When asked to comment on the incident, one neighbor said, “At the end of the day, the biggest thing we aren’t getting anymore is discourse. As a country, as a nation, as a people, we had always done a good job, whether or not you are right, left or indifferent. When things came about there was conversation…a meeting of minds…people talked.”
He continued, “At the end of the day, whether or not the protest would have been peaceful all day long is the fact that there is one bad apple…could that one bad apple light a house on fire or do something destructive.”
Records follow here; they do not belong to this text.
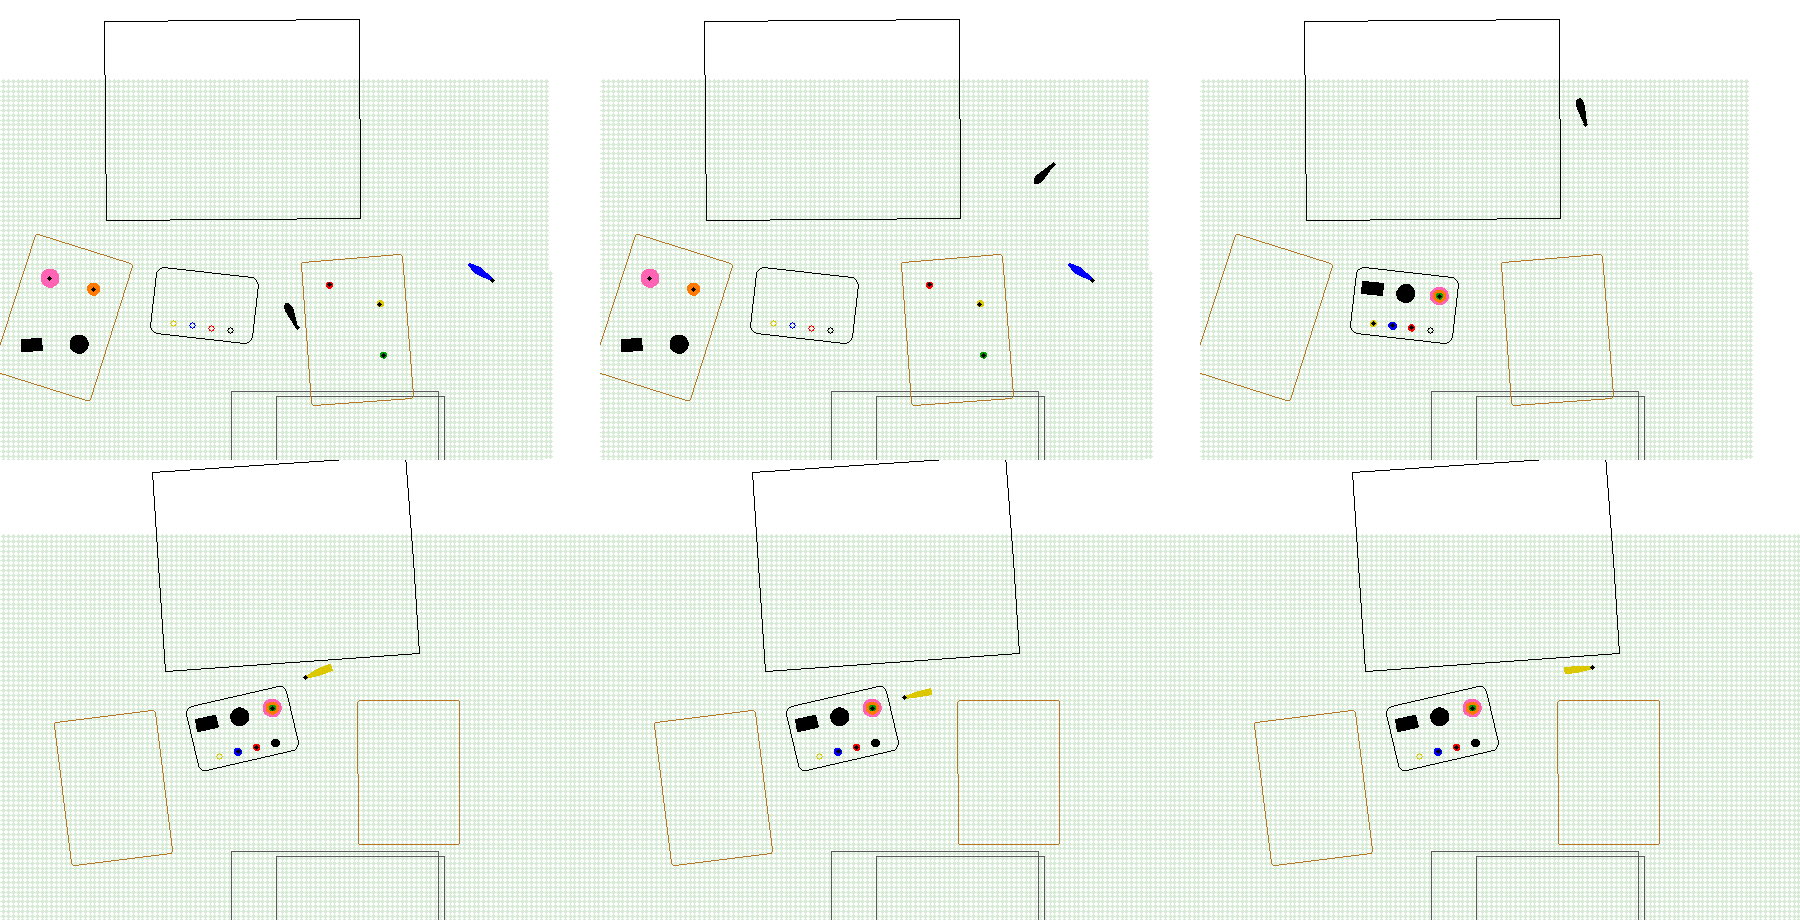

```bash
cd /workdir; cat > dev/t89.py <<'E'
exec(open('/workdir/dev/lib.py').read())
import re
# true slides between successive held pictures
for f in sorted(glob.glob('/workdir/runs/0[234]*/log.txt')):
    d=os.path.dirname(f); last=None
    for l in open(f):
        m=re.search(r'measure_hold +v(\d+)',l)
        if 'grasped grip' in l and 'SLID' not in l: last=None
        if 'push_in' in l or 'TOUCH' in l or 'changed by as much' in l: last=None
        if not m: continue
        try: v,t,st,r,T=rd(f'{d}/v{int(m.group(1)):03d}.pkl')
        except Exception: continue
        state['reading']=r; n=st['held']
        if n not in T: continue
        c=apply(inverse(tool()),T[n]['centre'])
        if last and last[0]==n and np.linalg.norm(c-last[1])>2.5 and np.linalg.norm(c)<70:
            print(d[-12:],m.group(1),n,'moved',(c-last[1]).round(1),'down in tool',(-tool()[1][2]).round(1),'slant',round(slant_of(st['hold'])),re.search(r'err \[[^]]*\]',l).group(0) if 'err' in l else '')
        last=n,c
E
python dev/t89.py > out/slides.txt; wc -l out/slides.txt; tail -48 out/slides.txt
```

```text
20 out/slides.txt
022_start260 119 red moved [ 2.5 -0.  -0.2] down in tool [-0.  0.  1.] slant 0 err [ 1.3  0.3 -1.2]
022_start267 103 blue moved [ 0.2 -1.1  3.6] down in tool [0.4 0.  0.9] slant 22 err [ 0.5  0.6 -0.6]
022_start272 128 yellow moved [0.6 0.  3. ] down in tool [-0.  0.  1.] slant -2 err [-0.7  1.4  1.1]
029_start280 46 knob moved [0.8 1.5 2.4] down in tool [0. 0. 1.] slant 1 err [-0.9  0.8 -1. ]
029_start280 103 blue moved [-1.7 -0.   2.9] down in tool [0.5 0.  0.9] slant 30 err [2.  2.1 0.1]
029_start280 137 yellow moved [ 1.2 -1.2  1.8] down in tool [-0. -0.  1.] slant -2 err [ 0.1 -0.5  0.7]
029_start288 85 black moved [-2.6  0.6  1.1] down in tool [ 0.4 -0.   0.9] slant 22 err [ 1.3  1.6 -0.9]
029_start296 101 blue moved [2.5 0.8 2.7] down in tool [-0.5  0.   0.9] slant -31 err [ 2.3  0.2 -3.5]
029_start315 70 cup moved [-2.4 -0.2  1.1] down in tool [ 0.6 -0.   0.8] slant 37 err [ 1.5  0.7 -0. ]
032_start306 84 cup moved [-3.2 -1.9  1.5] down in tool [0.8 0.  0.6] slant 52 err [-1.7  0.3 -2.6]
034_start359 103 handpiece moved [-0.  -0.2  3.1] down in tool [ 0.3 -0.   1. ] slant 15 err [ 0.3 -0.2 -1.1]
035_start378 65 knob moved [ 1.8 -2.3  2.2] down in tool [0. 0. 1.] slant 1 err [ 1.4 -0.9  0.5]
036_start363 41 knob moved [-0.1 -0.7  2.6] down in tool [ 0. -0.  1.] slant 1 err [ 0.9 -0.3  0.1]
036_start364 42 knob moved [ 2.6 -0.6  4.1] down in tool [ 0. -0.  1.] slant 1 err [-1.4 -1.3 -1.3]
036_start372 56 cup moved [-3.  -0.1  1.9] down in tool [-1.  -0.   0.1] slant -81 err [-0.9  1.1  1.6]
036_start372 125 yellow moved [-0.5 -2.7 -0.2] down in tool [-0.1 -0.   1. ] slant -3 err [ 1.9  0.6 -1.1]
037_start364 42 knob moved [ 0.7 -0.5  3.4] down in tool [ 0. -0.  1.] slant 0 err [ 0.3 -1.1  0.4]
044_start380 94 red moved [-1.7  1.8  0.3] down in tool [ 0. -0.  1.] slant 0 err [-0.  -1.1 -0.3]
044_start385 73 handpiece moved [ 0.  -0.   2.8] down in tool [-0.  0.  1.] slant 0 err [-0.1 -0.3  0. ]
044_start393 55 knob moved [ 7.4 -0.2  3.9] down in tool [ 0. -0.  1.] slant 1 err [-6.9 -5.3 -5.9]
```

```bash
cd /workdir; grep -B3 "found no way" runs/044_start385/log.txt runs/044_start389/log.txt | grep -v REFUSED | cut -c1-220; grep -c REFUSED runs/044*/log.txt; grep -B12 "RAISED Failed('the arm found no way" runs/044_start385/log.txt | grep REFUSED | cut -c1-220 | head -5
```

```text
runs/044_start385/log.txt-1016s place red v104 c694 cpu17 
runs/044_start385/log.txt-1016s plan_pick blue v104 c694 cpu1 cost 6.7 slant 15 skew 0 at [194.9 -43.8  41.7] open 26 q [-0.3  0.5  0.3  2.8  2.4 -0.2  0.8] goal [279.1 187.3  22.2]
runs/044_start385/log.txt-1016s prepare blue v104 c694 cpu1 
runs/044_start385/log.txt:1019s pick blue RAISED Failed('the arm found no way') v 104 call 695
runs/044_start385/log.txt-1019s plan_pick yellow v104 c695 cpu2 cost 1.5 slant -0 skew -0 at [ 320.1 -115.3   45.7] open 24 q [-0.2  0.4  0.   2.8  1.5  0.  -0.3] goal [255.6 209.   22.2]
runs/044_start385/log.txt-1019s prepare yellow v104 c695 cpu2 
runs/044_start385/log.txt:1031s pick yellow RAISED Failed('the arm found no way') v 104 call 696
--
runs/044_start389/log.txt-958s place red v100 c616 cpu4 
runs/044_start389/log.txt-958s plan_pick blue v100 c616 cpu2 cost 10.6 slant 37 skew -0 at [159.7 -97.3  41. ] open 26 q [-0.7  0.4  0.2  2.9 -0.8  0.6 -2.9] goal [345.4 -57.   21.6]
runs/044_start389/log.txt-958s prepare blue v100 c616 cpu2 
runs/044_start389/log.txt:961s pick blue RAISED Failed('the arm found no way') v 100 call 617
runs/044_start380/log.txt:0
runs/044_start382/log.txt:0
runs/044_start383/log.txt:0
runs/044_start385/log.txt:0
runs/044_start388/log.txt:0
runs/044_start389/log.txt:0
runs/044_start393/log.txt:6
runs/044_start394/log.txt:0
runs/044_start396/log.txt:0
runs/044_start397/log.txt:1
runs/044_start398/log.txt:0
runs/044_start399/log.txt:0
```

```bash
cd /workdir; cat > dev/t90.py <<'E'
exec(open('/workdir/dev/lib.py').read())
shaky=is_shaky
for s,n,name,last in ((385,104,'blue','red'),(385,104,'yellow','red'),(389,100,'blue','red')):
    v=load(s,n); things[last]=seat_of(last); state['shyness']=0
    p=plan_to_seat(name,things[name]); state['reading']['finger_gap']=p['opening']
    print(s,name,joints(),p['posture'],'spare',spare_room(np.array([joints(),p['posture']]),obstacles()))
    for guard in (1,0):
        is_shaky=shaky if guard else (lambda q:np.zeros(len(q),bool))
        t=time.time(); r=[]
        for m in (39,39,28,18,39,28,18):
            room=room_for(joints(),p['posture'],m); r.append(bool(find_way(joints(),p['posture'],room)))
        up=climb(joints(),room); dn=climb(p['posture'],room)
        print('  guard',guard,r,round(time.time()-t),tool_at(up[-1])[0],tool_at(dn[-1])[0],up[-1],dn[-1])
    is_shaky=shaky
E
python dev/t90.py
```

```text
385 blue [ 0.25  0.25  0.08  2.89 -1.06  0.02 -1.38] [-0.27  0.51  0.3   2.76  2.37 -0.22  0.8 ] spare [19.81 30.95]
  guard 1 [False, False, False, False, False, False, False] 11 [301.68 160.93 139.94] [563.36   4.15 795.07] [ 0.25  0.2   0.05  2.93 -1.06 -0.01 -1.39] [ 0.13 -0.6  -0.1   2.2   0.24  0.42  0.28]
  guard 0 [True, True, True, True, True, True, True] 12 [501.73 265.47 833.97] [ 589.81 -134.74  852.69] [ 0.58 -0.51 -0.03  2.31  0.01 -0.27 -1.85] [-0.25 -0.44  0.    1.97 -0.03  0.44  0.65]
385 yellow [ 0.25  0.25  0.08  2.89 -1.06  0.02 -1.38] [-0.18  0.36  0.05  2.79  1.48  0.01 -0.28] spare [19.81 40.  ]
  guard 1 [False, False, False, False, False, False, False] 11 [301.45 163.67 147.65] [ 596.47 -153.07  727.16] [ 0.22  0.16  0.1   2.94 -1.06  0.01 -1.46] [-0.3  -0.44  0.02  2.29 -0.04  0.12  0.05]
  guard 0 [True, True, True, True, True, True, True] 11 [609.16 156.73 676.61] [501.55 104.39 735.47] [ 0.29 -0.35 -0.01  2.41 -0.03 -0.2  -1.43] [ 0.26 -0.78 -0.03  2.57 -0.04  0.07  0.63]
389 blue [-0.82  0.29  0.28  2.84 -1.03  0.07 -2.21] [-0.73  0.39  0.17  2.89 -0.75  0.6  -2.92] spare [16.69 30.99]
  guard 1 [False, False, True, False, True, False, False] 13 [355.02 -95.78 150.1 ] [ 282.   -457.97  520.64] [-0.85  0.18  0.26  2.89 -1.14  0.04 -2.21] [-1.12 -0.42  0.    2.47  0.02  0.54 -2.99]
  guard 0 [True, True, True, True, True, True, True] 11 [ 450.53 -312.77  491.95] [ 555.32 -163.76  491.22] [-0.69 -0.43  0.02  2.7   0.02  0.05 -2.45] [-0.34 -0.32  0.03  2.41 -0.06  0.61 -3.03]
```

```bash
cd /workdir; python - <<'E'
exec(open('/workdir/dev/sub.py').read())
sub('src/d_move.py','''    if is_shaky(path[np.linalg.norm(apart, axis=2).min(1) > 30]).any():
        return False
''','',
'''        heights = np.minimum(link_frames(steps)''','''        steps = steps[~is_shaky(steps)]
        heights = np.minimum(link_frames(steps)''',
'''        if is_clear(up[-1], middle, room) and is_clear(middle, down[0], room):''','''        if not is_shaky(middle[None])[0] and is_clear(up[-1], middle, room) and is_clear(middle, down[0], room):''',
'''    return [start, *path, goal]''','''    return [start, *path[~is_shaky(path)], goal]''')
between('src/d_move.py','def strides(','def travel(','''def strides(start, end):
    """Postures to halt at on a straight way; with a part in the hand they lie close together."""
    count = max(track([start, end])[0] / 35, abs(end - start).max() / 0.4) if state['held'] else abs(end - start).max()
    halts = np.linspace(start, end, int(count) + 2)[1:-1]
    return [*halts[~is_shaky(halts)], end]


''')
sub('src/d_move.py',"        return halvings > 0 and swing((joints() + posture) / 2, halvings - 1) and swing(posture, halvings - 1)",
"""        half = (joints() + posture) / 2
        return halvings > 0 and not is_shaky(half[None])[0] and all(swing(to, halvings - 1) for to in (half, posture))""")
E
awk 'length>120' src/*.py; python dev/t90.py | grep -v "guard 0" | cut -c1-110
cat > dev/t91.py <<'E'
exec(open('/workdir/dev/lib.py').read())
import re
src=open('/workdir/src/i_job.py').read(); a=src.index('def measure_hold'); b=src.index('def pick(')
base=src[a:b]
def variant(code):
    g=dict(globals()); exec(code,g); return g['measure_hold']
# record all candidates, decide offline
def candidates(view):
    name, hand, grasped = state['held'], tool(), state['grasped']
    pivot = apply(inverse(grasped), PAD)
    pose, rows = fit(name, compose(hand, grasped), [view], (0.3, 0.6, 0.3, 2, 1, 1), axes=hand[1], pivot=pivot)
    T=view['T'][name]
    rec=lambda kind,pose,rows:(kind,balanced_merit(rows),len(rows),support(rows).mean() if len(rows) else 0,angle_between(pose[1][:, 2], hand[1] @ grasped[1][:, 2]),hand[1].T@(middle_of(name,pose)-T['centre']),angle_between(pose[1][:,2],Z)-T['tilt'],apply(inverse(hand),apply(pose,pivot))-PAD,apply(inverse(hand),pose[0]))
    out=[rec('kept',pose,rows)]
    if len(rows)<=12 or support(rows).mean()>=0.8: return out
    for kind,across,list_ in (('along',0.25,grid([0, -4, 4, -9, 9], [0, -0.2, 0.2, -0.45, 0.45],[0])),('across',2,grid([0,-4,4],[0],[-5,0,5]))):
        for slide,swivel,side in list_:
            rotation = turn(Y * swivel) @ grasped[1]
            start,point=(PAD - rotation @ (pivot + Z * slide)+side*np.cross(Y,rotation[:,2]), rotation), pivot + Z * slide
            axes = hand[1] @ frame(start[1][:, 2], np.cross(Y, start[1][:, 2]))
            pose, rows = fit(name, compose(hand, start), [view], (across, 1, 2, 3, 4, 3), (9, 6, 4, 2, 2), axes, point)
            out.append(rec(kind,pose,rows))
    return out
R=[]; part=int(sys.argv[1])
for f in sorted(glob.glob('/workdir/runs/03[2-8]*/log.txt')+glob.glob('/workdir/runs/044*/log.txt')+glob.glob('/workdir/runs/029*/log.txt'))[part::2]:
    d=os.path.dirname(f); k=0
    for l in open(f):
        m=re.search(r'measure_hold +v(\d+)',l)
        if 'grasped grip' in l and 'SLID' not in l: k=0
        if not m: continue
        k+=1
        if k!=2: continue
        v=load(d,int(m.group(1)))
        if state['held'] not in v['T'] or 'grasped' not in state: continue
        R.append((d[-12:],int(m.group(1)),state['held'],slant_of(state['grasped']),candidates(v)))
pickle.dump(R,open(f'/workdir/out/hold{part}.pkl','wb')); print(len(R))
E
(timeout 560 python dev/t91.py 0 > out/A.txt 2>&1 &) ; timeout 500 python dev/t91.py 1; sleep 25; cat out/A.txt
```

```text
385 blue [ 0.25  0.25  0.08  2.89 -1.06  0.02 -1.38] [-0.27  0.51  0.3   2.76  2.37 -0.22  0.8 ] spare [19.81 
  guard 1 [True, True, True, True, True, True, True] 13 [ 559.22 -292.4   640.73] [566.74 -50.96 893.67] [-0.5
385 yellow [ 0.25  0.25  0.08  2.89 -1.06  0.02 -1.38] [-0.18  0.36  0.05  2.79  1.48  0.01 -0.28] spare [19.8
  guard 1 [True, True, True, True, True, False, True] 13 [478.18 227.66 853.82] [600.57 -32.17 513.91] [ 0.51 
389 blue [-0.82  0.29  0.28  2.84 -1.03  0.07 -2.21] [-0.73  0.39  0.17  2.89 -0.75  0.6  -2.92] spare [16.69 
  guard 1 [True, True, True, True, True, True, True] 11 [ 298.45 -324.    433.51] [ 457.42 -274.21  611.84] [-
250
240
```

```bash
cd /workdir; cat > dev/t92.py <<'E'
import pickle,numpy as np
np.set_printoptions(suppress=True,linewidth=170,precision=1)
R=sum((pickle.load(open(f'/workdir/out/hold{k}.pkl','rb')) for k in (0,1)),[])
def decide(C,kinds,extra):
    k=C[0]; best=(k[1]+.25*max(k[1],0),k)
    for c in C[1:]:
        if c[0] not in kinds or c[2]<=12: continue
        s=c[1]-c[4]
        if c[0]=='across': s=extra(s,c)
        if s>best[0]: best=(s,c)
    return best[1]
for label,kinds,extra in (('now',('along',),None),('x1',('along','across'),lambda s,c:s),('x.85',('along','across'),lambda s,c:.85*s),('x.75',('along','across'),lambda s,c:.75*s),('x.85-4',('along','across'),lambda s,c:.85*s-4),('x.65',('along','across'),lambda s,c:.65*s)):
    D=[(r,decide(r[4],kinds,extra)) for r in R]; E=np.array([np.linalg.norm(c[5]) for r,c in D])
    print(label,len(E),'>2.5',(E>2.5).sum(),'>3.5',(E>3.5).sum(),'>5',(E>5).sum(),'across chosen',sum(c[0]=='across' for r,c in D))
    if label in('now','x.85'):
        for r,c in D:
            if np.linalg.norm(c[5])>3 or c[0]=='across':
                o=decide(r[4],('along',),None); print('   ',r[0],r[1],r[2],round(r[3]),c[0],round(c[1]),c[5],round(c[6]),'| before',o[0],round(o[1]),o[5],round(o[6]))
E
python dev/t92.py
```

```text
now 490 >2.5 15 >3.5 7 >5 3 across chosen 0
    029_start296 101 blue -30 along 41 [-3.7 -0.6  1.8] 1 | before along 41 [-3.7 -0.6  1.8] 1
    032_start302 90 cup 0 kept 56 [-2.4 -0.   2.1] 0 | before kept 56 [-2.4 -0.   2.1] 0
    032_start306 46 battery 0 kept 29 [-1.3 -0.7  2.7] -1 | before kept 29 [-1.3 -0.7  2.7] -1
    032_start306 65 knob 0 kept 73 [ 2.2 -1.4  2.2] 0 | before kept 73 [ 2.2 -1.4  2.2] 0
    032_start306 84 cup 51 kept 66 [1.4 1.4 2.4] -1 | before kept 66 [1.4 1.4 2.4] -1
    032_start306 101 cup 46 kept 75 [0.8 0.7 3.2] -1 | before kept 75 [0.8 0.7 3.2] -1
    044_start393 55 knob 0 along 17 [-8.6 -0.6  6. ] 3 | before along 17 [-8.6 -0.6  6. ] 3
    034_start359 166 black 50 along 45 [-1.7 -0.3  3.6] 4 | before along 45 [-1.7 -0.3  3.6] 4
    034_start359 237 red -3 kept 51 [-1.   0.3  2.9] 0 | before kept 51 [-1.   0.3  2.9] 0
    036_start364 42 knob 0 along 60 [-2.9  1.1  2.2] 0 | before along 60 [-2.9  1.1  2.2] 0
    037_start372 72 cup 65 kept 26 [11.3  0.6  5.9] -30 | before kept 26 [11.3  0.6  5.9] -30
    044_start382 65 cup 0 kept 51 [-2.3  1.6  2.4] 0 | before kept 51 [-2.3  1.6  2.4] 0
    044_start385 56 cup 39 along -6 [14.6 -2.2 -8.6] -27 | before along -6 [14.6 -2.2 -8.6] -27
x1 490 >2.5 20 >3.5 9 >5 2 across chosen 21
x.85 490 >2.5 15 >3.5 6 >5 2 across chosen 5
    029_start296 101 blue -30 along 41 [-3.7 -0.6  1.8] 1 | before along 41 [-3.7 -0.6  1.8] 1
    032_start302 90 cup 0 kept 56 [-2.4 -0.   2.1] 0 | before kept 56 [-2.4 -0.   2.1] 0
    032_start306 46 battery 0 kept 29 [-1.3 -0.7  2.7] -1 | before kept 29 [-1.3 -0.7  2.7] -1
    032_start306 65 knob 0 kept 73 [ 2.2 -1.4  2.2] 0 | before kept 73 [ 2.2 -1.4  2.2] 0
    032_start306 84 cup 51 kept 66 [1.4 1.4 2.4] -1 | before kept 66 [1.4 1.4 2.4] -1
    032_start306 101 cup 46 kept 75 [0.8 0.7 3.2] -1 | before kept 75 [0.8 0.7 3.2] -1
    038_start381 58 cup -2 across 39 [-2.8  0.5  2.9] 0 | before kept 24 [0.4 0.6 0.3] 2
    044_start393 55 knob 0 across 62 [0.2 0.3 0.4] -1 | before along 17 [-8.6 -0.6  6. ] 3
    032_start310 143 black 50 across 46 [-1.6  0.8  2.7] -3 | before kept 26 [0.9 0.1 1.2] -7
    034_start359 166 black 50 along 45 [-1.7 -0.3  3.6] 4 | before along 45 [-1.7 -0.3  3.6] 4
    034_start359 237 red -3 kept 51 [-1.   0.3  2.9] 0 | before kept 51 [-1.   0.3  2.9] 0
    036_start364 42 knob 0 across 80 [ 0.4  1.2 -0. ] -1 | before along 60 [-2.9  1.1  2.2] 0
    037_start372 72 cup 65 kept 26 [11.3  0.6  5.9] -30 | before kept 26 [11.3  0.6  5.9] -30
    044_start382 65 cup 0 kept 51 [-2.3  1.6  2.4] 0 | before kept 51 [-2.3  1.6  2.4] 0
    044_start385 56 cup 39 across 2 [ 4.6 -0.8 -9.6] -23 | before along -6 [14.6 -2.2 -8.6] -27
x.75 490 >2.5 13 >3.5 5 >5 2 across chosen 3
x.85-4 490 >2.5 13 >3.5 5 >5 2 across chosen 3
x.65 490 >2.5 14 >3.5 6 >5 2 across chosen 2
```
Official statement from SPD Chief Best
Below is an official statement and letter from Seattle Police Chief Carmen Best urging the Seattle City Council to act and denounce the current trend in the intimidation of public officials and civil servants before it devolves into “mob rule.”
August 3rd, 2020
Lorena González, President and Lisa Herbold, Public Safety Chair
Seattle City Council, City Hall
600 Fourth Ave, 2nd Floor
Seattle, WA 98104
Re: Intimidation of Public Officials and Employees
Dear President González, Chairwoman Herbold, and Seattle City Council Members:
I wanted to update you on recent events, particularly those that occurred late last night.
A residence of mine in Snohomish County was targeted by a large group of aggressive protestors late last night. My neighbors were concerned by such a large group, but they were successful in ensuring the crowd was not able to trespass or engage in other illegal behavior in the area, despite repeated attempts to do so. Currently, the local sheriff (not SPD resources) is monitoring the situation.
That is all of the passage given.